So far there haven’t been any strikes on that plant or on other nuclear power plants within Ukraine, exactly. But there have been strikes on substations that serve nuclear power plants, which this is how you get to a kind of meltdown situation. If you can’t keep the core cooled, then it becomes dangerous very quickly. That’s the biggest concern I think that people have right now. And so I think that what’s going to be the fate of this Zaporizhzhia plant is unknown. It’s still kind of a bargaining chip. I think it could be something that gets traded as part of a negotiation, even in that case, it’s going to take several years to stand back up again. And the meantime, Ukraine has, the energy ministry in Ukraine has been pushing to expand some of the other nuclear power plants, existing ones in the country trying to source some hardware from Bulgaria.
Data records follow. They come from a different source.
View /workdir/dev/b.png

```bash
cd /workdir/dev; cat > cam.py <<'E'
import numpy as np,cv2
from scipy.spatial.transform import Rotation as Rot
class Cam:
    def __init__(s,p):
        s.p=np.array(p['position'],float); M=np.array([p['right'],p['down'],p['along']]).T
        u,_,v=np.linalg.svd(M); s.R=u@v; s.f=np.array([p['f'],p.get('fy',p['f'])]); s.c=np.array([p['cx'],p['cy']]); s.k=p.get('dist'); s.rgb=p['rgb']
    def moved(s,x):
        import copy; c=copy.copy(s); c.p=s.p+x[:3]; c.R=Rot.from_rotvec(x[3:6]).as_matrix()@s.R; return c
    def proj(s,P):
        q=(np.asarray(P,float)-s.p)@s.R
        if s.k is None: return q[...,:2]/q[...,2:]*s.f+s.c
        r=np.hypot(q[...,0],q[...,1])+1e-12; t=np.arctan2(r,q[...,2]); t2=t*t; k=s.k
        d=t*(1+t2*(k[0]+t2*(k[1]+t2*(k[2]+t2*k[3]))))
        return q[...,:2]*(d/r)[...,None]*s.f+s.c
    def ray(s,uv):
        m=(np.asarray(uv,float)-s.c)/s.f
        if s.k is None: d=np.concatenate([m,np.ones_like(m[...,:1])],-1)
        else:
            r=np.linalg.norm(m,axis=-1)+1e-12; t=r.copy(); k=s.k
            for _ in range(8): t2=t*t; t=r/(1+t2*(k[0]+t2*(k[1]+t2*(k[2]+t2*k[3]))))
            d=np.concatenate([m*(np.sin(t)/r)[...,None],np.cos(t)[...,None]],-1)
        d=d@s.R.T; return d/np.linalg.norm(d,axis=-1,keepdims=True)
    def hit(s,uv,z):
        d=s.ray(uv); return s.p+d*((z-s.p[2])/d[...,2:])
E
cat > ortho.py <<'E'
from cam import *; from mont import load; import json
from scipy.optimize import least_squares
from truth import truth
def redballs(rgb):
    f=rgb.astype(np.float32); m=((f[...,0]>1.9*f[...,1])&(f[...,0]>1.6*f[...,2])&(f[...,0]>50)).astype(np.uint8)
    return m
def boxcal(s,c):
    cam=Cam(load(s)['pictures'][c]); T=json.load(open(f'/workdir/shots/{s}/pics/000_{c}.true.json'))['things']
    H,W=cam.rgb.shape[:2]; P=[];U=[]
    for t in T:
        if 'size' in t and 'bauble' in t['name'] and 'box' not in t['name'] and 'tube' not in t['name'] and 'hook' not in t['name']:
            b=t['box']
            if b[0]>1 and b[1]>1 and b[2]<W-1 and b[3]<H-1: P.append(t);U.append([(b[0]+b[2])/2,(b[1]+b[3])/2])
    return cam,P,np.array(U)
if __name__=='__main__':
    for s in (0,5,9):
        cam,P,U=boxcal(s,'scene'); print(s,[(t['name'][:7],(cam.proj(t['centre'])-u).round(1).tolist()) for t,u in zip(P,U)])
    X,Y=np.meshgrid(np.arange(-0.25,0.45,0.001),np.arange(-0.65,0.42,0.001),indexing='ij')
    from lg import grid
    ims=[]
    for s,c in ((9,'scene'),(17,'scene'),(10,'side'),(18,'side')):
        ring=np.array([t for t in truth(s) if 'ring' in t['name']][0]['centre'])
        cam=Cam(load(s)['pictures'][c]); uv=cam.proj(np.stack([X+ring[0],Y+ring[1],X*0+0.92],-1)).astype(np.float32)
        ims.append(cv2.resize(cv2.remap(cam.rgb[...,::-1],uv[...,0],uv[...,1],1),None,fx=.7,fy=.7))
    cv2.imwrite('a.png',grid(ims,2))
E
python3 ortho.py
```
They passed…I think the parliament agreed to do that, but then they got snagged in some detail. So I’m not sure that that deal has really gone all the way through yet. But they are looking to expand that power plant, which is controversial in Ukraine because on the one hand, people see the need for more baseload power. On the other hand, the nuclear sector in Ukraine has historically been very opaque and a source of corruption and kind of a black hole. It’s a sort of all national security secrets. It’s very hard to tell what is really happening there. And this is obviously a lot of money that’s involved in building a plant like that. So I think there’s some kind of transparency and governance related risks that are entailed with a project like that that have generated some pushback from some lawmakers in the country.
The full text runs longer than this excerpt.